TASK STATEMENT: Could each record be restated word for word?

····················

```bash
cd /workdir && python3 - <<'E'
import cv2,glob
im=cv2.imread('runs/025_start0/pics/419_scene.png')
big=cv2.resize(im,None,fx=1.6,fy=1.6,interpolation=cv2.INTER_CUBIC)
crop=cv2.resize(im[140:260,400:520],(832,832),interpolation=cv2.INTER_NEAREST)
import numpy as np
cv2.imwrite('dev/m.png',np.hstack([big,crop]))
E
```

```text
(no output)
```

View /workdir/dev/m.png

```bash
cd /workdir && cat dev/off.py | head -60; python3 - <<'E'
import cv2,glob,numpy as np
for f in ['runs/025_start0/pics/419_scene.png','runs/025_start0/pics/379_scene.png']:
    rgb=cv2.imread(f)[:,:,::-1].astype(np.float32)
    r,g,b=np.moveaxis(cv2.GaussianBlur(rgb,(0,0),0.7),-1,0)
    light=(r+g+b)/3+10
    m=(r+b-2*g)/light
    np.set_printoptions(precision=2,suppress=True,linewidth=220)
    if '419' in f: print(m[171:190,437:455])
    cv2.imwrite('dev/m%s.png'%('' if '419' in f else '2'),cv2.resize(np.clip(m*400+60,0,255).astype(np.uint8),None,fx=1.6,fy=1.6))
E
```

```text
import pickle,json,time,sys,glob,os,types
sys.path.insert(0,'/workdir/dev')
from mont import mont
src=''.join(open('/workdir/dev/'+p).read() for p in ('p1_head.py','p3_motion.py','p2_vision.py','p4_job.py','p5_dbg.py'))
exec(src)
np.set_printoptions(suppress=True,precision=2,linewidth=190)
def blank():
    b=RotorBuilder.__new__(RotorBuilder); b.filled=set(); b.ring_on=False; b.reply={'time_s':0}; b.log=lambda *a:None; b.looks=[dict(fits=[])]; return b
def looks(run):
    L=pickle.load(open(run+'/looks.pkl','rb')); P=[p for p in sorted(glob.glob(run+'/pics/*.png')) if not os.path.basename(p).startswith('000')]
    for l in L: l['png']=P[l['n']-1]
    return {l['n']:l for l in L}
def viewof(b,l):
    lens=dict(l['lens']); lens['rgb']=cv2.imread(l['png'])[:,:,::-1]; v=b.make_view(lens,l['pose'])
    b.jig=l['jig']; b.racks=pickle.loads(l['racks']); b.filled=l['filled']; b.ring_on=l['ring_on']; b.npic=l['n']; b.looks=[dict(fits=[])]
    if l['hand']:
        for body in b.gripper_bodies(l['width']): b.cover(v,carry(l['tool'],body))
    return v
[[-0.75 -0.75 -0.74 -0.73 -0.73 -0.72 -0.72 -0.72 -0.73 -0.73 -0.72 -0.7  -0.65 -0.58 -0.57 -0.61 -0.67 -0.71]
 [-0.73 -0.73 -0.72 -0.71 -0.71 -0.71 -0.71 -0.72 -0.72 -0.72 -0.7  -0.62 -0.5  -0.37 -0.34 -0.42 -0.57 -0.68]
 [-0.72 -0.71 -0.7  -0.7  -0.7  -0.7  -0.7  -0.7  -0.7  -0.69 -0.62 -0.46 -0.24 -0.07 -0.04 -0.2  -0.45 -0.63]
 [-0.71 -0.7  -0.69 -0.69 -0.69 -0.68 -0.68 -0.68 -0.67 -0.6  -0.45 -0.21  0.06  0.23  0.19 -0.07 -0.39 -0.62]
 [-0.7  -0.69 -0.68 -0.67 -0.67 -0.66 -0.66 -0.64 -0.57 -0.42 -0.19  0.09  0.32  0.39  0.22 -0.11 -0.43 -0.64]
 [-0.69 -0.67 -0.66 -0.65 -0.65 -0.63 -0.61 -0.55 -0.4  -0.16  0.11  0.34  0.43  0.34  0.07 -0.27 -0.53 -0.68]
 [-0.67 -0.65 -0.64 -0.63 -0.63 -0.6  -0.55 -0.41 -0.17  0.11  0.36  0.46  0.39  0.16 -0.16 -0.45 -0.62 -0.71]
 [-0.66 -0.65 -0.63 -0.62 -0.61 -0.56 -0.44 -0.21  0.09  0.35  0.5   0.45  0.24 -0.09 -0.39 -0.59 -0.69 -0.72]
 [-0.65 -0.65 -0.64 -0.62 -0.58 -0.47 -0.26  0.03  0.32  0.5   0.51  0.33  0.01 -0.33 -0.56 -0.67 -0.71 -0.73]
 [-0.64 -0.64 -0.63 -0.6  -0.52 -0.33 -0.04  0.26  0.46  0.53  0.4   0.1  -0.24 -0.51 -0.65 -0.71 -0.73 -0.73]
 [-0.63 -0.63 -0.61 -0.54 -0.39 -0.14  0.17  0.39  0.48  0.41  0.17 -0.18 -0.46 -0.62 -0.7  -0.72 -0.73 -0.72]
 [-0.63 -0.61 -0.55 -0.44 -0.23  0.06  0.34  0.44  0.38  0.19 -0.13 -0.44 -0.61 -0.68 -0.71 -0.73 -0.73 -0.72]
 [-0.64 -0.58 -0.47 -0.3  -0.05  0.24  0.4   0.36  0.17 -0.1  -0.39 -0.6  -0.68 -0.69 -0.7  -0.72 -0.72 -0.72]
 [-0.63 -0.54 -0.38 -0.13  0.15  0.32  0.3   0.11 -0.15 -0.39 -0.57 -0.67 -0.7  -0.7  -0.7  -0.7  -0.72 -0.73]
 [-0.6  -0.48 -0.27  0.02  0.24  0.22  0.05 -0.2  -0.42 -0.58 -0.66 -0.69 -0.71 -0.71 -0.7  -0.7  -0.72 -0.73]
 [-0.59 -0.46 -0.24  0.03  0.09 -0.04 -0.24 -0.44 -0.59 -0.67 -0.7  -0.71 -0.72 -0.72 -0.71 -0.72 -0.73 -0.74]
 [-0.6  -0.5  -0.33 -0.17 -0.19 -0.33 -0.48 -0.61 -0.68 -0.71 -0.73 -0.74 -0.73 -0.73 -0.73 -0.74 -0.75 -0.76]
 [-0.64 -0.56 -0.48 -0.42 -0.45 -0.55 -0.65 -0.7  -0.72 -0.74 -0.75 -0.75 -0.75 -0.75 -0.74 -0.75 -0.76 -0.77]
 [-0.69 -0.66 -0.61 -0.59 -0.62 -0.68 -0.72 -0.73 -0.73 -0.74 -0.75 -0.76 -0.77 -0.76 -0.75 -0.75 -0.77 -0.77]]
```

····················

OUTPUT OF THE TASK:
```bash
cd /workdir && python3 - <<'E'
import cv2,glob
im=cv2.imread('runs/025_start0/pics/419_scene.png')
big=cv2.resize(im,None,fx=1.6,fy=1.6,interpolation=cv2.INTER_CUBIC)
crop=cv2.resize(im[140:260,400:520],(832,832),interpolation=cv2.INTER_NEAREST)
import numpy as np
cv2.imwrite('dev/m.png',np.hstack([big,crop]))
E
```

```text
(no output)
```

View /workdir/dev/m.png

```bash
cd /workdir && cat dev/off.py | head -60; python3 - <<'E'
import cv2,glob,numpy as np
for f in ['runs/025_start0/pics/419_scene.png','runs/025_start0/pics/379_scene.png']:
    rgb=cv2.imread(f)[:,:,::-1].astype(np.float32)
    r,g,b=np.moveaxis(cv2.GaussianBlur(rgb,(0,0),0.7),-1,0)
    light=(r+g+b)/3+10
    m=(r+b-2*g)/light
    np.set_printoptions(precision=2,suppress=True,linewidth=220)
    if '419' in f: print(m[171:190,437:455])
    cv2.imwrite('dev/m%s.png'%('' if '419' in f else '2'),cv2.resize(np.clip(m*400+60,0,255).astype(np.uint8),None,fx=1.6,fy=1.6))
E
```

```text
import pickle,json,time,sys,glob,os,types
sys.path.insert(0,'/workdir/dev')
from mont import mont
src=''.join(open('/workdir/dev/'+p).read() for p in ('p1_head.py','p3_motion.py','p2_vision.py','p4_job.py','p5_dbg.py'))
exec(src)
np.set_printoptions(suppress=True,precision=2,linewidth=190)
def blank():
    b=RotorBuilder.__new__(RotorBuilder); b.filled=set(); b.ring_on=False; b.reply={'time_s':0}; b.log=lambda *a:None; b.looks=[dict(fits=[])]; return b
def looks(run):
    L=pickle.load(open(run+'/looks.pkl','rb')); P=[p for p in sorted(glob.glob(run+'/pics/*.png')) if not os.path.basename(p).startswith('000')]
    for l in L: l['png']=P[l['n']-1]
    return {l['n']:l for l in L}
def viewof(b,l):
    lens=dict(l['lens']); lens['rgb']=cv2.imread(l['png'])[:,:,::-1]; v=b.make_view(lens,l['pose'])
    b.jig=l['jig']; b.racks=pickle.loads(l['racks']); b.filled=l['filled']; b.ring_on=l['ring_on']; b.npic=l['n']; b.looks=[dict(fits=[])]
    if l['hand']:
        for body in b.gripper_bodies(l['width']): b.cover(v,carry(l['tool'],body))
    return v
[[-0.75 -0.75 -0.74 -0.73 -0.73 -0.72 -0.72 -0.72 -0.73 -0.73 -0.72 -0.7  -0.65 -0.58 -0.57 -0.61 -0.67 -0.71]
 [-0.73 -0.73 -0.72 -0.71 -0.71 -0.71 -0.71 -0.72 -0.72 -0.72 -0.7  -0.62 -0.5  -0.37 -0.34 -0.42 -0.57 -0.68]
 [-0.72 -0.71 -0.7  -0.7  -0.7  -0.7  -0.7  -0.7  -0.7  -0.69 -0.62 -0.46 -0.24 -0.07 -0.04 -0.2  -0.45 -0.63]
 [-0.71 -0.7  -0.69 -0.69 -0.69 -0.68 -0.68 -0.68 -0.67 -0.6  -0.45 -0.21  0.06  0.23  0.19 -0.07 -0.39 -0.62]
 [-0.7  -0.69 -0.68 -0.67 -0.67 -0.66 -0.66 -0.64 -0.57 -0.42 -0.19  0.09  0.32  0.39  0.22 -0.11 -0.43 -0.64]
 [-0.69 -0.67 -0.66 -0.65 -0.65 -0.63 -0.61 -0.55 -0.4  -0.16  0.11  0.34  0.43  0.34  0.07 -0.27 -0.53 -0.68]
 [-0.67 -0.65 -0.64 -0.63 -0.63 -0.6  -0.55 -0.41 -0.17  0.11  0.36  0.46  0.39  0.16 -0.16 -0.45 -0.62 -0.71]
 [-0.66 -0.65 -0.63 -0.62 -0.61 -0.56 -0.44 -0.21  0.09  0.35  0.5   0.45  0.24 -0.09 -0.39 -0.59 -0.69 -0.72]
 [-0.65 -0.65 -0.64 -0.62 -0.58 -0.47 -0.26  0.03  0.32  0.5   0.51  0.33  0.01 -0.33 -0.56 -0.67 -0.71 -0.73]
 [-0.64 -0.64 -0.63 -0.6  -0.52 -0.33 -0.04  0.26  0.46  0.53  0.4   0.1  -0.24 -0.51 -0.65 -0.71 -0.73 -0.73]
 [-0.63 -0.63 -0.61 -0.54 -0.39 -0.14  0.17  0.39  0.48  0.41  0.17 -0.18 -0.46 -0.62 -0.7  -0.72 -0.73 -0.72]
 [-0.63 -0.61 -0.55 -0.44 -0.23  0.06  0.34  0.44  0.38  0.19 -0.13 -0.44 -0.61 -0.68 -0.71 -0.73 -0.73 -0.72]
 [-0.64 -0.58 -0.47 -0.3  -0.05  0.24  0.4   0.36  0.17 -0.1  -0.39 -0.6  -0.68 -0.69 -0.7  -0.72 -0.72 -0.72]
 [-0.63 -0.54 -0.38 -0.13  0.15  0.32  0.3   0.11 -0.15 -0.39 -0.57 -0.67 -0.7  -0.7  -0.7  -0.7  -0.72 -0.73]
 [-0.6  -0.48 -0.27  0.02  0.24  0.22  0.05 -0.2  -0.42 -0.58 -0.66 -0.69 -0.71 -0.71 -0.7  -0.7  -0.72 -0.73]
 [-0.59 -0.46 -0.24  0.03  0.09 -0.04 -0.24 -0.44 -0.59 -0.67 -0.7  -0.71 -0.72 -0.72 -0.71 -0.72 -0.73 -0.74]
 [-0.6  -0.5  -0.33 -0.17 -0.19 -0.33 -0.48 -0.61 -0.68 -0.71 -0.73 -0.74 -0.73 -0.73 -0.73 -0.74 -0.75 -0.76]
 [-0.64 -0.56 -0.48 -0.42 -0.45 -0.55 -0.65 -0.7  -0.72 -0.74 -0.75 -0.75 -0.75 -0.75 -0.74 -0.75 -0.76 -0.77]
 [-0.69 -0.66 -0.61 -0.59 -0.62 -0.68 -0.72 -0.73 -0.73 -0.74 -0.75 -0.76 -0.77 -0.76 -0.75 -0.75 -0.77 -0.77]]
```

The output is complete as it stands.